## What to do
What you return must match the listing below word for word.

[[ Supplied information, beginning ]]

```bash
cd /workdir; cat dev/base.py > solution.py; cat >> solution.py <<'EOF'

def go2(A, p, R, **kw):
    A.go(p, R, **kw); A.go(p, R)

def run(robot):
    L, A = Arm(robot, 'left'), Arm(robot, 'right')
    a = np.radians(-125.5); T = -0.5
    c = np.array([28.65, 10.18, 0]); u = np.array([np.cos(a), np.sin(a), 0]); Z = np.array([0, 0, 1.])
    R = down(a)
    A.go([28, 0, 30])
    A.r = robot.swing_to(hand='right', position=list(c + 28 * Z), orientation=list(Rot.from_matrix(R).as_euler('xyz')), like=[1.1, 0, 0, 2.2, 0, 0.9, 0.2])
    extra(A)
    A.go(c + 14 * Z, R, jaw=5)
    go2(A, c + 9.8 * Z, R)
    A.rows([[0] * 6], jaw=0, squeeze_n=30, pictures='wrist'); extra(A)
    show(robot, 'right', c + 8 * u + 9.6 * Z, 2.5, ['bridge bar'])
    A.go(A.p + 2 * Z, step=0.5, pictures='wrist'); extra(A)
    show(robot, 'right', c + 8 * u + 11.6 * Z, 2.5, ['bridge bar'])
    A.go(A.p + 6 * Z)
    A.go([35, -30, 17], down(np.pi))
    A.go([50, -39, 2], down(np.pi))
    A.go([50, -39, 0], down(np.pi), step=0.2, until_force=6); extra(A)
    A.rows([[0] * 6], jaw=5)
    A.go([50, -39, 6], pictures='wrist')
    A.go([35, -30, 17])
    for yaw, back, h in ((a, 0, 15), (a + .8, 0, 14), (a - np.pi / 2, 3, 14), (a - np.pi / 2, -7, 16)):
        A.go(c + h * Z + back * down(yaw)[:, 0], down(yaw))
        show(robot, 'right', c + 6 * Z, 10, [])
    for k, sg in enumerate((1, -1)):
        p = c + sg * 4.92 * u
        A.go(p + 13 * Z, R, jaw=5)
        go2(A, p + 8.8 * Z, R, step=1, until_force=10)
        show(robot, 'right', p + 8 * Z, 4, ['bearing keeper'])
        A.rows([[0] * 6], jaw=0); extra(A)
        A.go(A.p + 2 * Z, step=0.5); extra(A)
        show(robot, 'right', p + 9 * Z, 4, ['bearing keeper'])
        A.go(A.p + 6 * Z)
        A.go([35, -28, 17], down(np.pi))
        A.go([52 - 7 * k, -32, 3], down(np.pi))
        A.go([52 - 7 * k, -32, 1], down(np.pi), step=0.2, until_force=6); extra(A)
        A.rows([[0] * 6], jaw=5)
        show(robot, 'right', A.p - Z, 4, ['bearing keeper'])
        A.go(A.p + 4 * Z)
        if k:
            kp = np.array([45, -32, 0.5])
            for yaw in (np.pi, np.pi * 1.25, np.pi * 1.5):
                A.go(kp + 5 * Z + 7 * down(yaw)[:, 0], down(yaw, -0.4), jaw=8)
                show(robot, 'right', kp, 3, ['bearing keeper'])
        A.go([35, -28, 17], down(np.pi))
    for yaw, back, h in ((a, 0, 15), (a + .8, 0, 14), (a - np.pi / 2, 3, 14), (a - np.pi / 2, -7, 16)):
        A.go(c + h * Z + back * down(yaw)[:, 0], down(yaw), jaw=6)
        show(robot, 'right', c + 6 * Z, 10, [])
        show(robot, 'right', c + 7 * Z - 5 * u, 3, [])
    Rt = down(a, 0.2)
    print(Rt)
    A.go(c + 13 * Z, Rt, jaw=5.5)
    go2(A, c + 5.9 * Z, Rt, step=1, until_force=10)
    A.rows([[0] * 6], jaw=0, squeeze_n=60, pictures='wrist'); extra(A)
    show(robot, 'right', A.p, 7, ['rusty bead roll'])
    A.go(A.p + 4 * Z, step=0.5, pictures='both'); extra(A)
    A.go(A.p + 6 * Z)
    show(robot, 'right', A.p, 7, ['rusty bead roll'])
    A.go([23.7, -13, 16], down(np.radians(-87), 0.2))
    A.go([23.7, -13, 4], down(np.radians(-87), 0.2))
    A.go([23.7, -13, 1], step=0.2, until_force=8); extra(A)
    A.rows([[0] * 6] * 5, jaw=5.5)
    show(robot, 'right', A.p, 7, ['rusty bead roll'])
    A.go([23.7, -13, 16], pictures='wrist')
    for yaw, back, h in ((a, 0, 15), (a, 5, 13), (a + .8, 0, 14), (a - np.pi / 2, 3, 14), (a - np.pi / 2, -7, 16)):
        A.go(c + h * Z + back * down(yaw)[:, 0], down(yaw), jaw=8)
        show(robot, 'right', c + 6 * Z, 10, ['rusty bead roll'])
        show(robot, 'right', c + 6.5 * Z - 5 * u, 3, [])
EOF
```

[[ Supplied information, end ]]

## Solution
```bash
cd /workdir; cat dev/base.py > solution.py; cat >> solution.py <<'EOF'

def go2(A, p, R, **kw):
    A.go(p, R, **kw); A.go(p, R)

def run(robot):
    L, A = Arm(robot, 'left'), Arm(robot, 'right')
    a = np.radians(-125.5); T = -0.5
    c = np.array([28.65, 10.18, 0]); u = np.array([np.cos(a), np.sin(a), 0]); Z = np.array([0, 0, 1.])
    R = down(a)
    A.go([28, 0, 30])
    A.r = robot.swing_to(hand='right', position=list(c + 28 * Z), orientation=list(Rot.from_matrix(R).as_euler('xyz')), like=[1.1, 0, 0, 2.2, 0, 0.9, 0.2])
    extra(A)
    A.go(c + 14 * Z, R, jaw=5)
    go2(A, c + 9.8 * Z, R)
    A.rows([[0] * 6], jaw=0, squeeze_n=30, pictures='wrist'); extra(A)
    show(robot, 'right', c + 8 * u + 9.6 * Z, 2.5, ['bridge bar'])
    A.go(A.p + 2 * Z, step=0.5, pictures='wrist'); extra(A)
    show(robot, 'right', c + 8 * u + 11.6 * Z, 2.5, ['bridge bar'])
    A.go(A.p + 6 * Z)
    A.go([35, -30, 17], down(np.pi))
    A.go([50, -39, 2], down(np.pi))
    A.go([50, -39, 0], down(np.pi), step=0.2, until_force=6); extra(A)
    A.rows([[0] * 6], jaw=5)
    A.go([50, -39, 6], pictures='wrist')
    A.go([35, -30, 17])
    for yaw, back, h in ((a, 0, 15), (a + .8, 0, 14), (a - np.pi / 2, 3, 14), (a - np.pi / 2, -7, 16)):
        A.go(c + h * Z + back * down(yaw)[:, 0], down(yaw))
        show(robot, 'right', c + 6 * Z, 10, [])
    for k, sg in enumerate((1, -1)):
        p = c + sg * 4.92 * u
        A.go(p + 13 * Z, R, jaw=5)
        go2(A, p + 8.8 * Z, R, step=1, until_force=10)
        show(robot, 'right', p + 8 * Z, 4, ['bearing keeper'])
        A.rows([[0] * 6], jaw=0); extra(A)
        A.go(A.p + 2 * Z, step=0.5); extra(A)
        show(robot, 'right', p + 9 * Z, 4, ['bearing keeper'])
        A.go(A.p + 6 * Z)
        A.go([35, -28, 17], down(np.pi))
        A.go([52 - 7 * k, -32, 3], down(np.pi))
        A.go([52 - 7 * k, -32, 1], down(np.pi), step=0.2, until_force=6); extra(A)
        A.rows([[0] * 6], jaw=5)
        show(robot, 'right', A.p - Z, 4, ['bearing keeper'])
        A.go(A.p + 4 * Z)
        if k:
            kp = np.array([45, -32, 0.5])
            for yaw in (np.pi, np.pi * 1.25, np.pi * 1.5):
                A.go(kp + 5 * Z + 7 * down(yaw)[:, 0], down(yaw, -0.4), jaw=8)
                show(robot, 'right', kp, 3, ['bearing keeper'])
        A.go([35, -28, 17], down(np.pi))
    for yaw, back, h in ((a, 0, 15), (a + .8, 0, 14), (a - np.pi / 2, 3, 14), (a - np.pi / 2, -7, 16)):
        A.go(c + h * Z + back * down(yaw)[:, 0], down(yaw), jaw=6)
        show(robot, 'right', c + 6 * Z, 10, [])
        show(robot, 'right', c + 7 * Z - 5 * u, 3, [])
    Rt = down(a, 0.2)
    print(Rt)
    A.go(c + 13 * Z, Rt, jaw=5.5)
    go2(A, c + 5.9 * Z, Rt, step=1, until_force=10)
    A.rows([[0] * 6], jaw=0, squeeze_n=60, pictures='wrist'); extra(A)
    show(robot, 'right', A.p, 7, ['rusty bead roll'])
    A.go(A.p + 4 * Z, step=0.5, pictures='both'); extra(A)
    A.go(A.p + 6 * Z)
    show(robot, 'right', A.p, 7, ['rusty bead roll'])
    A.go([23.7, -13, 16], down(np.radians(-87), 0.2))
    A.go([23.7, -13, 4], down(np.radians(-87), 0.2))
    A.go([23.7, -13, 1], step=0.2, until_force=8); extra(A)
    A.rows([[0] * 6] * 5, jaw=5.5)
    show(robot, 'right', A.p, 7, ['rusty bead roll'])
    A.go([23.7, -13, 16], pictures='wrist')
    for yaw, back, h in ((a, 0, 15), (a, 5, 13), (a + .8, 0, 14), (a - np.pi / 2, 3, 14), (a - np.pi / 2, -7, 16)):
        A.go(c + h * Z + back * down(yaw)[:, 0], down(yaw), jaw=8)
        show(robot, 'right', c + 6 * Z, 10, ['rusty bead roll'])
        show(robot, 'right', c + 6.5 * Z - 5 * u, 3, [])
EOF
```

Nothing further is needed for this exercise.